Remendando um remendo a outro, surgiu agora a panaceia: exigir dois anos de trabalho no SUS de cada estudante para a obtenção do diploma de médico. Como idéias brilhantes puxam idéias brilhantes, já se fala em estender a medida aos estudantes de odonto, psicologia, nutrição, enfermagem e fisioterapia. O pretexto é formação profissional. A razão é outra: o governo quer obrigar, como nas antigas ditaduras comunistas, o cidadão a trabalhar para o Estado a preço vil. O PT pode perder a pose, mas não perde os antigos reflexos.
Ocorre que, tanto no caso da Constituinte, como neste do trabalho escravo junto ao SUS, o governo parece ter esquecido uma providência elementar: examinar se a medida é legal, ou pelo menos constitucional. No primeiro caso, era inconstitucional e dona Dilma não sabia. No segundo caso também, e dona Dilma também não sabia.
O problema ainda é mais grave: segundo o advogado Carlos Ari Sundfeld, professor da Escola de Direito da Faculdade Getúlio Vargas (FGV), “o sujeito será obrigado a trabalhar no SUS sem direito a férias remuneradas, 13º ou licença maternidade, pois ele não será um profissional, mas sim estudante.

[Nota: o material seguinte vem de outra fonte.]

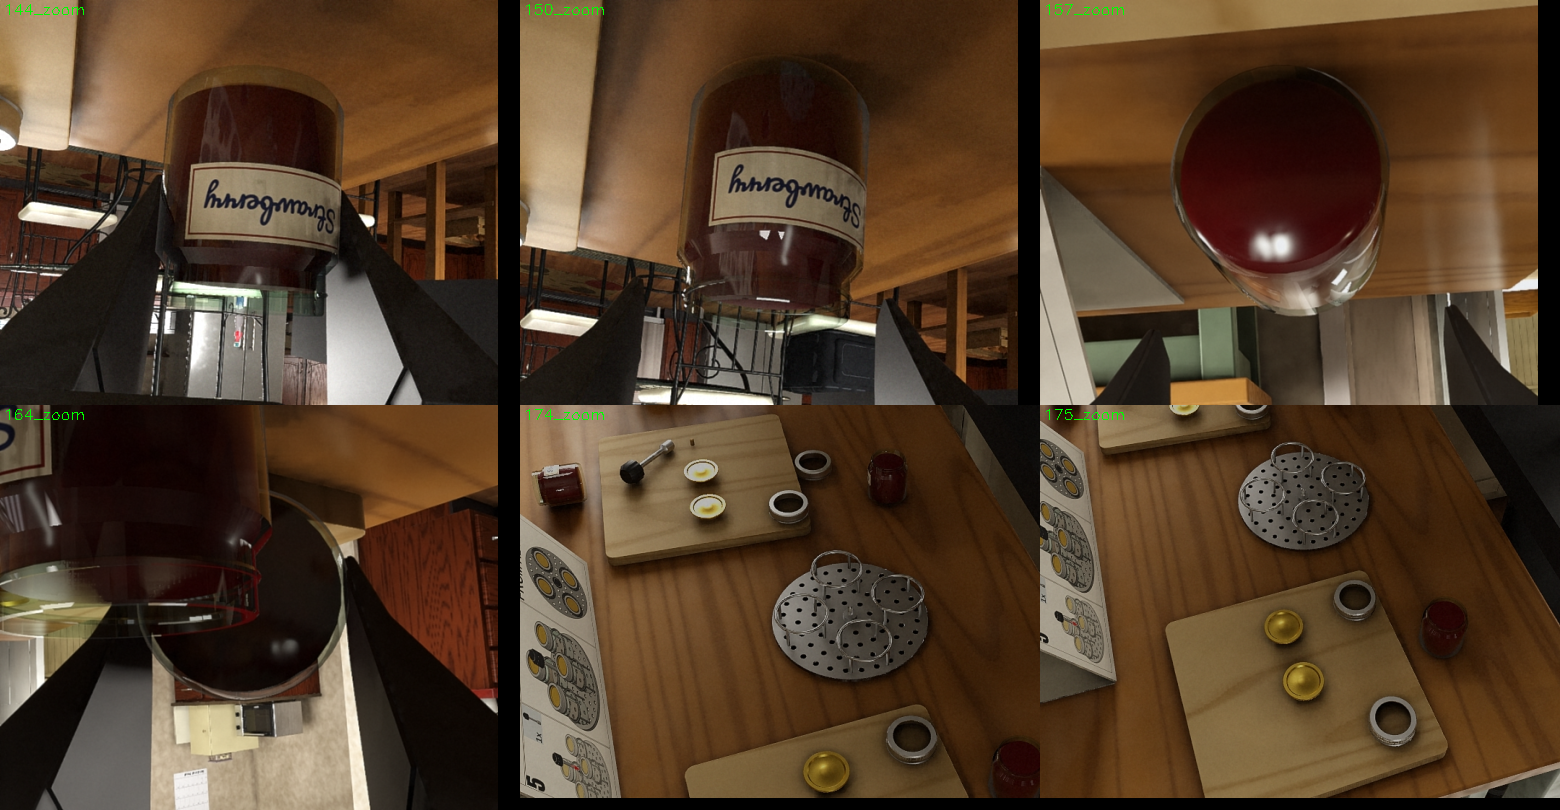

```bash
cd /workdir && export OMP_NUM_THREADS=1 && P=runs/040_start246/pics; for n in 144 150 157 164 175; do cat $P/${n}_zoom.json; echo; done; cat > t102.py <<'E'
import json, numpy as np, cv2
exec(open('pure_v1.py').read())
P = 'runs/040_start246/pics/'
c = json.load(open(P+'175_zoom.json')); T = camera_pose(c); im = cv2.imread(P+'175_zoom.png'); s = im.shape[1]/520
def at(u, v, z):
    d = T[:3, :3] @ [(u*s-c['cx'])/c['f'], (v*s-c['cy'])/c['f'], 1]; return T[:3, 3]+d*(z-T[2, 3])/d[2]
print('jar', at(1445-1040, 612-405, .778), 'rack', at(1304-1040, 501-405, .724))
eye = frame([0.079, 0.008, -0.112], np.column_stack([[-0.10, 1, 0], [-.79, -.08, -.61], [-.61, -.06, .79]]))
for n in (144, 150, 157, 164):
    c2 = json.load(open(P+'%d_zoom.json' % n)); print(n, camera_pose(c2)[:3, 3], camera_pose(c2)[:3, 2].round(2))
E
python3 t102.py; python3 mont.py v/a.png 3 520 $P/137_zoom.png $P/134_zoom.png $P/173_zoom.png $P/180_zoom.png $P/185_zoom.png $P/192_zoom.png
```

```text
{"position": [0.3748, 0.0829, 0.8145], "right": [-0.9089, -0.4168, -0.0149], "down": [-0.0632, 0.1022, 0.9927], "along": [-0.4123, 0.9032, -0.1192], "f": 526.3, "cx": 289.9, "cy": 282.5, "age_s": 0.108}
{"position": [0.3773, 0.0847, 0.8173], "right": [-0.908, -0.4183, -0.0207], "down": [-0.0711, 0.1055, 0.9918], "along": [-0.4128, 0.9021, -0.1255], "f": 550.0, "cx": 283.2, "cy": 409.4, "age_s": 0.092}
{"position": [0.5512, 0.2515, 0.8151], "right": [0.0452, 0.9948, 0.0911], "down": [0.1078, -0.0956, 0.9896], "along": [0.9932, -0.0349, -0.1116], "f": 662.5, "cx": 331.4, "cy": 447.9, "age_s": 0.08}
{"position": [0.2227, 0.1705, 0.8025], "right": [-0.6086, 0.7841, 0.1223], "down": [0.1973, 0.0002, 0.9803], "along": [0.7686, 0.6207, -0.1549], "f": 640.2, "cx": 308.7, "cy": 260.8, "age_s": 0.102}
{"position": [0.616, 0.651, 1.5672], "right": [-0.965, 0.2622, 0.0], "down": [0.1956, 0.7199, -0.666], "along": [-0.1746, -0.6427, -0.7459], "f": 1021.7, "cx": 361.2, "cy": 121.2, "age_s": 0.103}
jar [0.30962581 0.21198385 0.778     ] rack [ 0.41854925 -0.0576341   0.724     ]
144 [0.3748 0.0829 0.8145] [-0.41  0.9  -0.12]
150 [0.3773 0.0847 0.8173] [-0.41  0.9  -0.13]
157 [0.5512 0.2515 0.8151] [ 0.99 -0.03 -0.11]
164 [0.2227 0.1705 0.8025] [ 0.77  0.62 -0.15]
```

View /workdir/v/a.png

O governo quer arrumar profissionais no SUS pagando uma bolsa, mas sem direitos trabalhistas. São, portanto, profissionais mais baratos.”

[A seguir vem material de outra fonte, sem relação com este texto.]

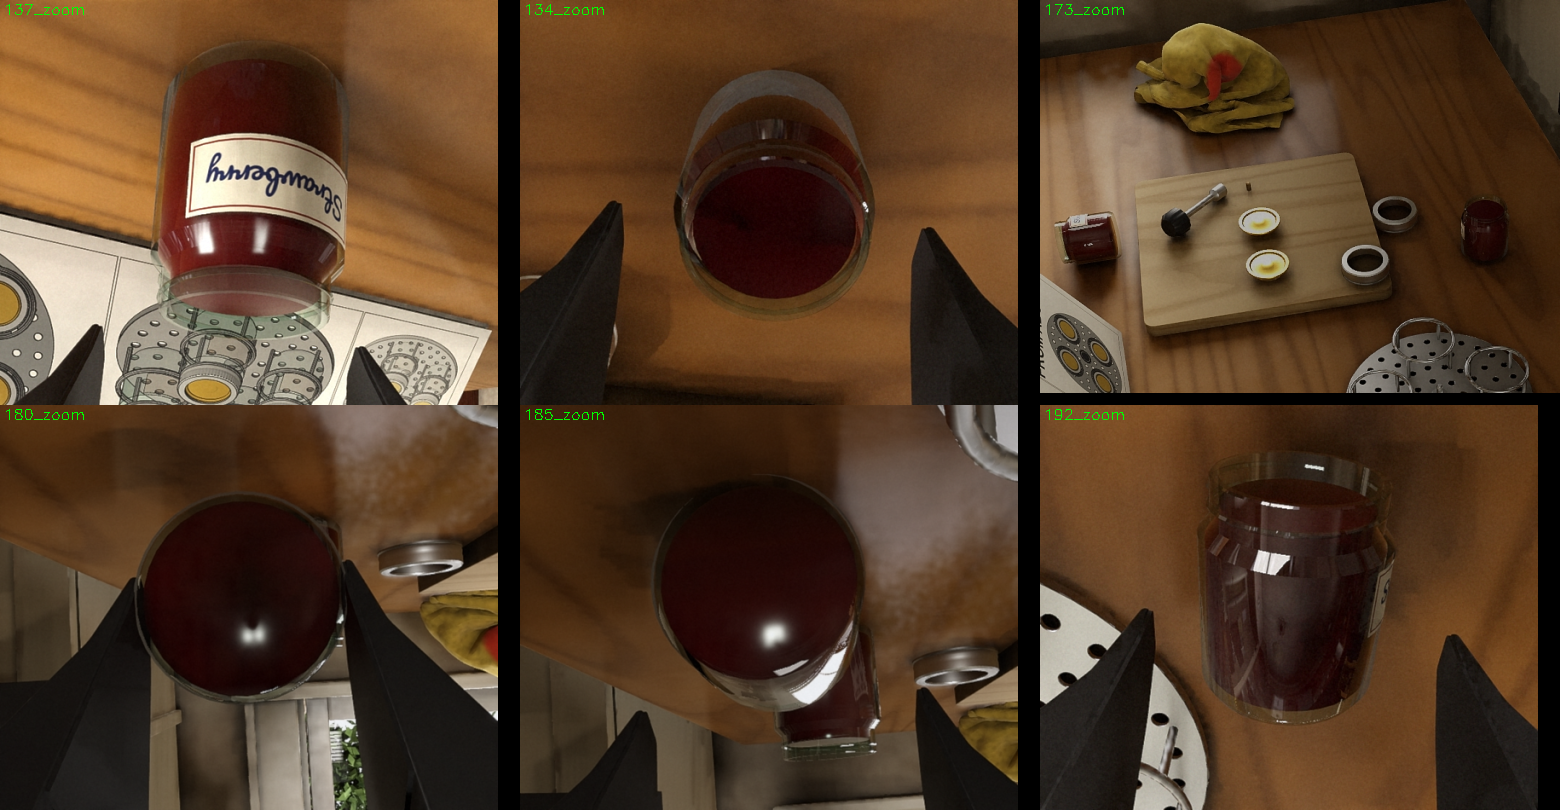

O que caracteriza as tais de condições análogas a trabalho escravo. Que governo é esse – estará se perguntando o leitor – que não tem assessoria jurídica? Não é bem o caso. Petistas nunca se importaram com ordenamento jurídico. O que importa para PT é manter-se no poder, ao arrepio ou não das leis. As esquerdas gostam de citar Getúlio Vargas como exemplo do descaso à legislação: “a lei... ora, a lei....” – dizia Vargas. O PT não ousa ser tão sincero, mas constitucionalidade ou não de uma lei é o que menos importa ao governo. Primeiro a gente propõe, depois veremos se cola ou não cola.
“Ninguém é obrigado a exercer uma função por força de lei, a única exceção é o serviço militar obrigatório, previsto na nossa Constituição”, disse hoje o jurista Miguel Reale Júnior, em entrevista à Veja on line -. “A medida fere a Constituição na medida em que estabelece um constrangimento ilegal, de serviço obrigatório.”
Há quem alegue que a proposta do governo impõe uma condição para a obtenção do diploma, e não exatamente para o exercício profissional, já que estamos falando de estudantes. Para Reale Júnior, a medida fere, sim, a Constituição brasileira, mesmo se tratando de algo específico da grade curricular do curso de medicina — e não de um serviço profissional.
"A medida seria inconstitucional mesmo se os médicos fossem obrigados a trabalhar no SUS depois de formados" – diz o jurista. A questão não difere para alunos que cursam faculdades públicas ou privadas: nos dois casos, a obrigatoriedade do serviço é inconstitucional.
Só dona Dilma não sabia disso. Há alguns meses eu dizia que o país avança em ritmo de ganso, um passo e uma cagada. Agora, o passo não mais existe.